I’ve known Joan since she first wandered through the front door of the Montshire one summer morning in 1978. The director, Dr. Robert Chaffee, hired her to envision, design, build, and finally, install displays in the fledgling museum.

No one directed Joan that first day; it took hours before anybody even realized she had arrived. We were all lost in our own respective projects – freeze-drying salamanders, pinning moths, chipping rocks with a tiny hammer.
   
Between 1977 and 1989, the museum occupied a converted bowling alley, across from the Hanover Fire station. The floor was checkerboard linoleum.  The walls were brick, and thinly insulated, the exhibit space long and narrow. When you walked through the glass front doors, past the receptionist’s desk (which was either empty or occupied by anyone who didn’t have something else to do), the first thing you saw was a stuffed European wild boar, wearing a red felt hat.
   
Joan inherited an odd-shaped exhibit space, artfully turning it into a learning center. In those early years, the staff was an undisciplined lot. When someone burst into the building and announced that an otter was gamboling on the frozen Ompompanoosuc, everybody piled in cars and drove over to Norwich to watch.
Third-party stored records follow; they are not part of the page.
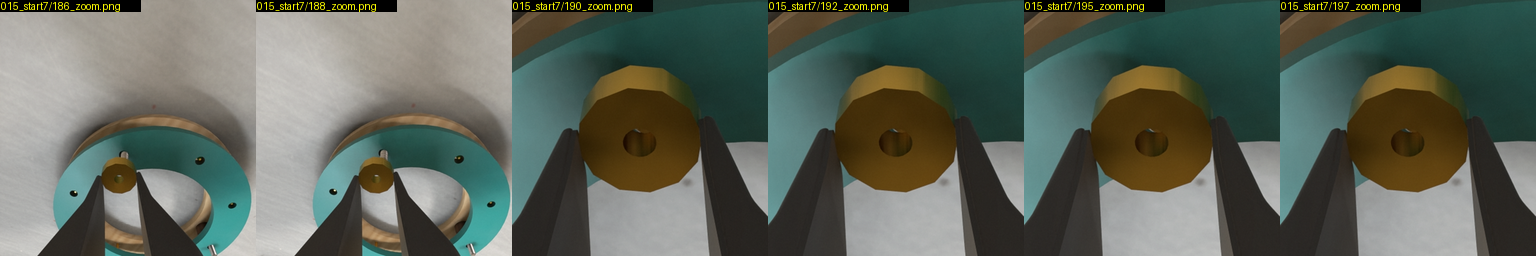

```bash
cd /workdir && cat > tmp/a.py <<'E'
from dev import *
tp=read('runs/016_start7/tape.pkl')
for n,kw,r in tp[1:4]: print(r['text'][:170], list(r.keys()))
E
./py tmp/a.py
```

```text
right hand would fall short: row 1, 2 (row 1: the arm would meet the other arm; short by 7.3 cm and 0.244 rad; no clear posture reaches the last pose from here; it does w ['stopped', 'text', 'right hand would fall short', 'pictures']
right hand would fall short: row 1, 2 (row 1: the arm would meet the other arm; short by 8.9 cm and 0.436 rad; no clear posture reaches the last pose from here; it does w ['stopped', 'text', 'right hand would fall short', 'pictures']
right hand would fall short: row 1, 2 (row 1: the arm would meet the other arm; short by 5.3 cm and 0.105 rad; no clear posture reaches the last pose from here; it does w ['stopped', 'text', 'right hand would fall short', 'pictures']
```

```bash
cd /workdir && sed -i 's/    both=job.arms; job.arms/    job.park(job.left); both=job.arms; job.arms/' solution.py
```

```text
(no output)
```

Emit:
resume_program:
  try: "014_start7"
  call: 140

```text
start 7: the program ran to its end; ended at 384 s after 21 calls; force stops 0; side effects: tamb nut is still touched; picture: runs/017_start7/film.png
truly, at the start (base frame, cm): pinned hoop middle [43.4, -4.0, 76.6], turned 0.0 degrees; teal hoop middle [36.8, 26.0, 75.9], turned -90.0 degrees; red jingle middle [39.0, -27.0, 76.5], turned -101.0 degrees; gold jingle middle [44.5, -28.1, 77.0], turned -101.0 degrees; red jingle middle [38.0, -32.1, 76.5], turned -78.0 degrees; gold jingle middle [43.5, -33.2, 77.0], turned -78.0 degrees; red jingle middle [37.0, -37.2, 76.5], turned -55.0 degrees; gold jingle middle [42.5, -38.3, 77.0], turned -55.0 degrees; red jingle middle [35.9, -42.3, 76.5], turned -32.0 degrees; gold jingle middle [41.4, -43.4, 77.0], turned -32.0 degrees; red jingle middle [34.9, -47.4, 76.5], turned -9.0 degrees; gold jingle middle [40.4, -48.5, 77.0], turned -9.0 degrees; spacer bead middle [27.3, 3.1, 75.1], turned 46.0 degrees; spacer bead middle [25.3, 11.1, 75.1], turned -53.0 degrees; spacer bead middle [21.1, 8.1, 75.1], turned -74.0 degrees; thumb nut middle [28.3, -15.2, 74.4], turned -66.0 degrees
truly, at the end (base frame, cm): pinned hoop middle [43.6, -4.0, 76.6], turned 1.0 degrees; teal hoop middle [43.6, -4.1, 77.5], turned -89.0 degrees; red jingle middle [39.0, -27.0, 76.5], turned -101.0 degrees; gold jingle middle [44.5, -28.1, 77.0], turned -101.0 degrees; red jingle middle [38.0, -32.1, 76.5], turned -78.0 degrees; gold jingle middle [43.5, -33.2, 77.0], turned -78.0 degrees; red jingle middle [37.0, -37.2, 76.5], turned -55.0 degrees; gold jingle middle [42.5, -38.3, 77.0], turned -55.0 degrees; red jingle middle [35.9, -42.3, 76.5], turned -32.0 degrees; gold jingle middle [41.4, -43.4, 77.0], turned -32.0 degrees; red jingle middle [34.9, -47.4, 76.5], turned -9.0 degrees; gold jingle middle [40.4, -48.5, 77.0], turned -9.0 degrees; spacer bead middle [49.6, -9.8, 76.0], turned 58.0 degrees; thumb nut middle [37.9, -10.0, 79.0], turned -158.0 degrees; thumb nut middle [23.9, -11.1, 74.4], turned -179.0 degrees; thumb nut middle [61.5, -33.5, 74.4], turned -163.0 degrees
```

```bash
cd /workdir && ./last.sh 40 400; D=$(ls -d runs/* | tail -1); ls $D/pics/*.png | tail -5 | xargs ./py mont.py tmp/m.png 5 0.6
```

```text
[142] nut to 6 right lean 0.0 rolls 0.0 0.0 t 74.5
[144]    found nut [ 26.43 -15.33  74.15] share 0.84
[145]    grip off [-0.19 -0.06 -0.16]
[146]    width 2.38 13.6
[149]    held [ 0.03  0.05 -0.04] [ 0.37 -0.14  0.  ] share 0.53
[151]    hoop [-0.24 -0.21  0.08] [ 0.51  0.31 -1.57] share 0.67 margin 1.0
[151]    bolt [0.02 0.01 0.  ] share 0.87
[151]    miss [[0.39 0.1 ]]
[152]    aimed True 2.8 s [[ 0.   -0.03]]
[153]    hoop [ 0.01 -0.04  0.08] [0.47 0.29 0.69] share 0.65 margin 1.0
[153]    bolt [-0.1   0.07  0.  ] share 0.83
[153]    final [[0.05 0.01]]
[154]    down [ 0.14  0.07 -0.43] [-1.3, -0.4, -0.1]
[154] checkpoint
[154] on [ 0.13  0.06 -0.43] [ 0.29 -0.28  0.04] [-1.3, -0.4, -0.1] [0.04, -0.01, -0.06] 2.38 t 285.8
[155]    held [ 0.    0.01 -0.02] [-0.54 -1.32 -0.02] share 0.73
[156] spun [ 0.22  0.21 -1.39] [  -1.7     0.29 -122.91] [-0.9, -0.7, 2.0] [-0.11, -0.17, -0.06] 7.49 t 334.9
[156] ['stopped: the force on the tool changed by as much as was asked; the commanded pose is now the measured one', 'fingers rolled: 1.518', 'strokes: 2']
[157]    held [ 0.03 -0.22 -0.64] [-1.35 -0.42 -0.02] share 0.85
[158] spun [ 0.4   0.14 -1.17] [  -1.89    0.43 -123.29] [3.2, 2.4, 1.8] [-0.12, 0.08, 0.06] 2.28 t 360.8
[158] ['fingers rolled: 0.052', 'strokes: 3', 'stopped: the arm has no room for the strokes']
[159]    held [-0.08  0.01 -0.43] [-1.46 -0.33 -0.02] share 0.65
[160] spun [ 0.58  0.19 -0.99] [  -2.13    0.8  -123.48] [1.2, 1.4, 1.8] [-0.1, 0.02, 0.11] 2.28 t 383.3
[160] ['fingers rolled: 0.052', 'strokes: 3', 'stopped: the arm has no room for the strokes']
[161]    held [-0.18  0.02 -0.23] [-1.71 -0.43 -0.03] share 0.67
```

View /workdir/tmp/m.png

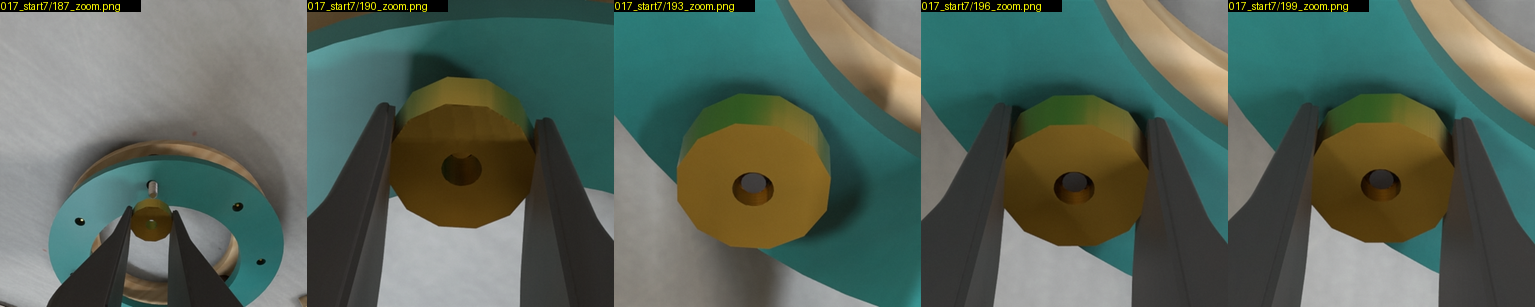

Joan’s friends often helped her meet her deadlines. Once, during the final stages of a renovation, three of us joined her for an all night work session. When the janitor arrived the following morning, just before the museum opened to the public, he pulled back the curtain in the program room to find all of us curled in sleeping bags, oblivious.
   
Through the years Joan developed a knack for doing more with less. There was always less time and less money than exhibits deserved.  And the stress of deadlines could be grueling, particularly after the Montshire moved to Norwich in 1989 and transformed itself into a world-class institution.

Joan was buoyed by her love of learning and her joy of working with experts, both scientific and artistic.  "The Upper Valley," she’s fond of saying, "is filled with such talented people."  But still, there was simply too much to do in the new building. So Joan developed a new skill – that of farming out jobs to others to meet the deadlines. "I discovered," she said, "That they did a better job than I would have done alone." 

The museum and its adoring public are better for the fact that Joan Waltermire willingly sought assistance and shared the credit of her success with everyone that helped her out.